Der neue Kinder- und Jugendbeauftragte ist seit 2012 aktiv im Verein „Pro Kids Gambia“. So hat er einen Trailer und einen Dokumentarfilm über die ehrenamtliche Arbeit und Unterstützung von Schulkindern in Gambia gedreht und mehrere Arbeitsgemeinschaften geleitet im Rahmen des Ganztagsbetriebs der Schule, nämlich „Afrikanisches Trommeln“ und „Stopp-Motion-Film“.

Die Tätigkeit des Kinder- und Jugendbeauftragten ist bislang ehrenamtlich und zeitlich an die im Mai endende Wahlperiode der Stadtverordnetenversammlung gebunden. Er wird aber im Amt bleiben, bis ein Nachfolger benannt ist.

CDU-Antrag findet Mehrheit

Die Aufgabe soll nach dem Mehrheitswillen der Stadtverordneten künftig eine hauptamtliche Kraft übernehmen. Der entsprechende Antrag der CDU-Fraktion wurde am Mittwoch angenommen.

Die komplexe, auf Kontinuität angelegte Arbeit sei nicht länger ehrenamtlich zu leisten, begründete Ute Taege die Initiative ihrer Fraktion. Das habe sich auch bei der vormaligen beauftragten Annemarie Beier gezeigt, die das Ehrenamt wegen zu hoher Belastung niedergelegt habe.

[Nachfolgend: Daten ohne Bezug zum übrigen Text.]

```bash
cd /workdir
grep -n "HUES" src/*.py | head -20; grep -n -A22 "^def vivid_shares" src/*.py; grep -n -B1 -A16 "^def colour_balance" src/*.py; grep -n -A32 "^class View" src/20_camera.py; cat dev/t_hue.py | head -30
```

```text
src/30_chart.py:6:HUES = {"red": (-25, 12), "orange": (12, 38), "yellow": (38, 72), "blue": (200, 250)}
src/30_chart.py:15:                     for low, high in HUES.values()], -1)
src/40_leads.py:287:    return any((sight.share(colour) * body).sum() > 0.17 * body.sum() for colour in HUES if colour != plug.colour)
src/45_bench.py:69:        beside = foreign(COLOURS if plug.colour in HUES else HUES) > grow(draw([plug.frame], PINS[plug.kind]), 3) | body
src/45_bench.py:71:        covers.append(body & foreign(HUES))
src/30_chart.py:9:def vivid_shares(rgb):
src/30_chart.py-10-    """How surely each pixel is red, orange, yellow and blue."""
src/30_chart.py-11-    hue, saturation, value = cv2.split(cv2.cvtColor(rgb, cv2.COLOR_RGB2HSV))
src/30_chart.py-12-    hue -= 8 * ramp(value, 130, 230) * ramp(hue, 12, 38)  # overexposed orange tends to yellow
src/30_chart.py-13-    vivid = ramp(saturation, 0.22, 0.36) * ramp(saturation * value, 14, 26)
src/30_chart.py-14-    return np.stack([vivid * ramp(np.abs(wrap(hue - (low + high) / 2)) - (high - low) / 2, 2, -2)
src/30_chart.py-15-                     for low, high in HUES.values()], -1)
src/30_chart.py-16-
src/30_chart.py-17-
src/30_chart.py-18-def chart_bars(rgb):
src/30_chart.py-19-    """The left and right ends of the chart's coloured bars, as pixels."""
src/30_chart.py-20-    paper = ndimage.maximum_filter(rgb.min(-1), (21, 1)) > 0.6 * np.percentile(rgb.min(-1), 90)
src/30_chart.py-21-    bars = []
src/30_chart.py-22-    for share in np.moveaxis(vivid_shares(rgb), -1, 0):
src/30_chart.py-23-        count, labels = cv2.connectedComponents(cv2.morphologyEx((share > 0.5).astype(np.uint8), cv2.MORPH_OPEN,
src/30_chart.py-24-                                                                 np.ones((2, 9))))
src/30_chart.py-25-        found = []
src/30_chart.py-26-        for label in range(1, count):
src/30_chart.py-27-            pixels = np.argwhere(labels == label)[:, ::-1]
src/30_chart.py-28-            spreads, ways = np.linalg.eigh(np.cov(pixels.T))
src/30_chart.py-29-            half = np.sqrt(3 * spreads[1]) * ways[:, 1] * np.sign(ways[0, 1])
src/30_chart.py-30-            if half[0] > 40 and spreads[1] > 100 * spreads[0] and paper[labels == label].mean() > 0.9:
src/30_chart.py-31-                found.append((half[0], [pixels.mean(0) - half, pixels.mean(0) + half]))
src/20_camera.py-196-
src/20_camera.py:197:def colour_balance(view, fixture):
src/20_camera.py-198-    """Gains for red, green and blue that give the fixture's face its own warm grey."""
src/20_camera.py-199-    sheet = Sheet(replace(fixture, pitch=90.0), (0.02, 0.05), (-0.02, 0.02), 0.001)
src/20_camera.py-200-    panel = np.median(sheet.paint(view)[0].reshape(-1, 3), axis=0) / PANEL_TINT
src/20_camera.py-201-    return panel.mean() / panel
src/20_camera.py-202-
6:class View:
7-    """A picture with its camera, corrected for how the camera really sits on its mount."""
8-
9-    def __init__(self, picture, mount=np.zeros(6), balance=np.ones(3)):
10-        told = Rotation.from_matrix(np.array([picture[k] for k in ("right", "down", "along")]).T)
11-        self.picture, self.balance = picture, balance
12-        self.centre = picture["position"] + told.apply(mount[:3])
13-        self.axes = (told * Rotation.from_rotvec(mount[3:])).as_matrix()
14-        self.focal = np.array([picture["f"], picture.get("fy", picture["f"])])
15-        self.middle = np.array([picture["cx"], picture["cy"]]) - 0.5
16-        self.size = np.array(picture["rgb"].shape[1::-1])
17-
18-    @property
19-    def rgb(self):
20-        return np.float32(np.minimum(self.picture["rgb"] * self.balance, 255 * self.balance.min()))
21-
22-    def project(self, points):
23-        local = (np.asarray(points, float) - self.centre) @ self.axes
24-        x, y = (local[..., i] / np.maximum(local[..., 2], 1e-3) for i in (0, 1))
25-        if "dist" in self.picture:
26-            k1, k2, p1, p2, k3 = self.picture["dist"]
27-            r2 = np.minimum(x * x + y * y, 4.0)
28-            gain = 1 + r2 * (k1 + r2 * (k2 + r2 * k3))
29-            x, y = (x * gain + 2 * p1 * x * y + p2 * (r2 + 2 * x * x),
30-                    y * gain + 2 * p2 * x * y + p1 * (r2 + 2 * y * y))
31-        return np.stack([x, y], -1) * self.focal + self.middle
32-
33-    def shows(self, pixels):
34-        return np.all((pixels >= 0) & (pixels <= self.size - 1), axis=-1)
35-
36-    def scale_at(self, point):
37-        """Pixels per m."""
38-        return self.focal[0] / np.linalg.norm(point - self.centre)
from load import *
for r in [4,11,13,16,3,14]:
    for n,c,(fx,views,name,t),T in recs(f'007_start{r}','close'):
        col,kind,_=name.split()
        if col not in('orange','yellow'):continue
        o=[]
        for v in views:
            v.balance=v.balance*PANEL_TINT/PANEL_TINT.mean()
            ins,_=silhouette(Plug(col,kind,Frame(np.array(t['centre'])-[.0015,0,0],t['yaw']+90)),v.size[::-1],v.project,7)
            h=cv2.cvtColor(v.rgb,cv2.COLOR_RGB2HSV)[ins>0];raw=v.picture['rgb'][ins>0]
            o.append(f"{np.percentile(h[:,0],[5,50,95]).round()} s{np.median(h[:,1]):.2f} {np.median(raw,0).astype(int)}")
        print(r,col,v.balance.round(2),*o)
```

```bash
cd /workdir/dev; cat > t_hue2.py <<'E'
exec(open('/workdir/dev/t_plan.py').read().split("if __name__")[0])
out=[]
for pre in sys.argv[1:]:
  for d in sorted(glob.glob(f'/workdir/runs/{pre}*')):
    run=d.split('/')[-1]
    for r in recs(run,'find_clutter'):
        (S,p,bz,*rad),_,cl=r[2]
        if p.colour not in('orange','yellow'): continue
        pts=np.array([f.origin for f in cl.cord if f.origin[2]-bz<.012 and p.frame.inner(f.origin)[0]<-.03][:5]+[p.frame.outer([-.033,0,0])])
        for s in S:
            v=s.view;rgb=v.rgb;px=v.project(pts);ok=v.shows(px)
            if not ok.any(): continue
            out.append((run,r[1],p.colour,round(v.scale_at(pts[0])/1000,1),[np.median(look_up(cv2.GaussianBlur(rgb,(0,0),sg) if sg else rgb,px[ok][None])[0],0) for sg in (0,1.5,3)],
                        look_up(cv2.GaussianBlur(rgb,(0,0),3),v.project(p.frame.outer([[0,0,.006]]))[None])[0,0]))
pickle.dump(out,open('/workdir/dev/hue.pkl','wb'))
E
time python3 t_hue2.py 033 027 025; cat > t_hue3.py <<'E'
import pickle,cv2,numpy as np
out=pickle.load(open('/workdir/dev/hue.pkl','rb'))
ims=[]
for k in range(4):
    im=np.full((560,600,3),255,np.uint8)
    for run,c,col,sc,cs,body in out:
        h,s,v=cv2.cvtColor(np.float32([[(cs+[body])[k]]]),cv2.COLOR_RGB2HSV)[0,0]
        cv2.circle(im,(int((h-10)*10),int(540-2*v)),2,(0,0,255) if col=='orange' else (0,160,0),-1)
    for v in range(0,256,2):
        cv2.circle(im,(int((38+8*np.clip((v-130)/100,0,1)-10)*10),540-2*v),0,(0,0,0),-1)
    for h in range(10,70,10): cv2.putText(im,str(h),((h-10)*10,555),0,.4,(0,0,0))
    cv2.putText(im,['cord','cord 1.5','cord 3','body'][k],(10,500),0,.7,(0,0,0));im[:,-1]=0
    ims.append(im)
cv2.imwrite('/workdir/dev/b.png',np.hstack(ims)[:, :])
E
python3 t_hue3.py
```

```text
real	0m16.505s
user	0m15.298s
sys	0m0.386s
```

Der oder die angestellte Jugendbeauftragte sei in allen Angelegenheiten zu beteiligen, in denen es um Interessen von Kindern und Jugendlichen geht.

In der Hauptsatzung verankert

Die künftig hauptamtliche Tätigkeit ist mit dem Beschluss in der geänderten Hauptsatzung der Stadt verankert. Kritik kam in der SVV von den Linken und Bündnisgrünen.

René Kretzschmar und Anette Lang sehen die Unabhängigkeit beeinträchtigt, wenn ein dem Oberbürgermeister weisungsgebundener Verwaltungsmitarbeiter die Aufgabe übernimmt statt einem Kandidaten aus den Reihen der Jugendlichen.